I think that this little experiment also demonstrates that my girlfriend wouldn’t even recognize a lot of the more subtle ways that people are racist towards Asians. Growing up in China among all Chinese, she just never came into contact with it.


John Pasden

John is a Shanghai-based linguist and entrepreneur, founder of AllSet Learning.


  1. Yeah, I know all about the Chinese face. I used to do it and go “choing, choing, choing” when I was a kid and nobody ever called me on that.
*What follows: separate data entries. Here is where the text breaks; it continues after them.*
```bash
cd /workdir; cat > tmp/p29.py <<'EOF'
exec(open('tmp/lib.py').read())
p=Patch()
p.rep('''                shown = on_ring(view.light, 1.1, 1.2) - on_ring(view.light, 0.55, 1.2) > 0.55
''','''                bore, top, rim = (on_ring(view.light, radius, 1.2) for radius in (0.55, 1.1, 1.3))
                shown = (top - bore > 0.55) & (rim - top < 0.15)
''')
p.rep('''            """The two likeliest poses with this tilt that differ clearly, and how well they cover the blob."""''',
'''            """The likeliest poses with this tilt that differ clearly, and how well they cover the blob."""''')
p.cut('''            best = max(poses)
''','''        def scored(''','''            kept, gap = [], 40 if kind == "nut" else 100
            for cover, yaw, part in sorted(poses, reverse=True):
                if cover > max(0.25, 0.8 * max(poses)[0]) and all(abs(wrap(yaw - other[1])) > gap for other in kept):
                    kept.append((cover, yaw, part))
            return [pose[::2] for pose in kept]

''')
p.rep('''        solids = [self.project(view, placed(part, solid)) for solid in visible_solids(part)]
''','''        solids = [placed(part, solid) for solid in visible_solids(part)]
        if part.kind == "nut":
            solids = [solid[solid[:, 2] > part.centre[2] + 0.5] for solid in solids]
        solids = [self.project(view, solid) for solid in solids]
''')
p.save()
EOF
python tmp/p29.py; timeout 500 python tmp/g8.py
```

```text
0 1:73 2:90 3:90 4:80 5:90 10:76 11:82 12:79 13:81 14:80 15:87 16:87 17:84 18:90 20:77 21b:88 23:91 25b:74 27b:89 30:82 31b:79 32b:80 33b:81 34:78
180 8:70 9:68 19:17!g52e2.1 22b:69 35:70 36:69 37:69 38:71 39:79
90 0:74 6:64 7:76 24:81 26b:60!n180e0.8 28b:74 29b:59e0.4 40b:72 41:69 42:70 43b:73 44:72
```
Now that I’m married with someone who is ethnically Chinese if I find a kid doing that back home I’ll smack them up side the head just like somebody should have done to me.

  2. Da Xiangchang Says: March 26, 2004 at 10:59 am

    Asian Americans–in fact, ALL minorities in America–can at times be hypersensitive about anything they consider racist.

    However, the Chinese face IS troubling. There’s an underlying message there: “slanted” eyes are not as good as “round” eyes. After all, you don’t make fun of something you consider BETTER–i.e., thin people make fun of fat people for their fatness, but it’s never the other way around. By making the Chinese face at an Asian, a white person is saying, “My eyes are better that yours.” This will lead to a logical conclusion: “I, as a white person, am better than you as an Asian.”

    Of course, Asians make fun of, say, Caucasian hairiness too, but let’s face it, it’s not the same thing. Again, you have to link everything to history: white people and not Asians created the modern world. So, of course, Asians, when being criticized by whites, would feel a more painful sting than whites being criticized by Asians. And whether he knows it or not, a white person, whenever he makes the Chinese face, is gloatingly reminding an Asian person of his “inferior” status in the world. Thus, the Chinese face is an exercise in asserting white supremacy. That’s why it’s insulting.

    The solution, though, is not be hypersensitive about it. Ignore it for racial protests are incredibly imbecilic. Instead, for any Asian person, what he–or she–should do is try to become as successful as he can be. Cause only when everyone’s on the same level worldwide will racism–and the Chinese face–truly die.

  3. I have to disagree with this: “no one takes much notice of jibes aimed at the majority”

    I’d modify that to read “no one takes much notice of jibes aimed at the majority’s (or anyone else’s) physical attributes.”

    I personally don’t see what’s racist about saying that Chinese eyes are shaped differently from Western Europeans’, though. It’s true, and not a value judgement. If you want to test their reaction to real racism, tell someone that Chinese people aren’t as civilised as Americans. Or mention that China couldn’t have made it to orbit without the help of (white) Russians.

  4. ignoring racism will not make it go away. if blacks had done that in the 50s and 60s jim crow would still be with us and if chinese had ignored the chinese exclusion act asians would still not be able to obtain us citizenship. take the bastards to court, says i.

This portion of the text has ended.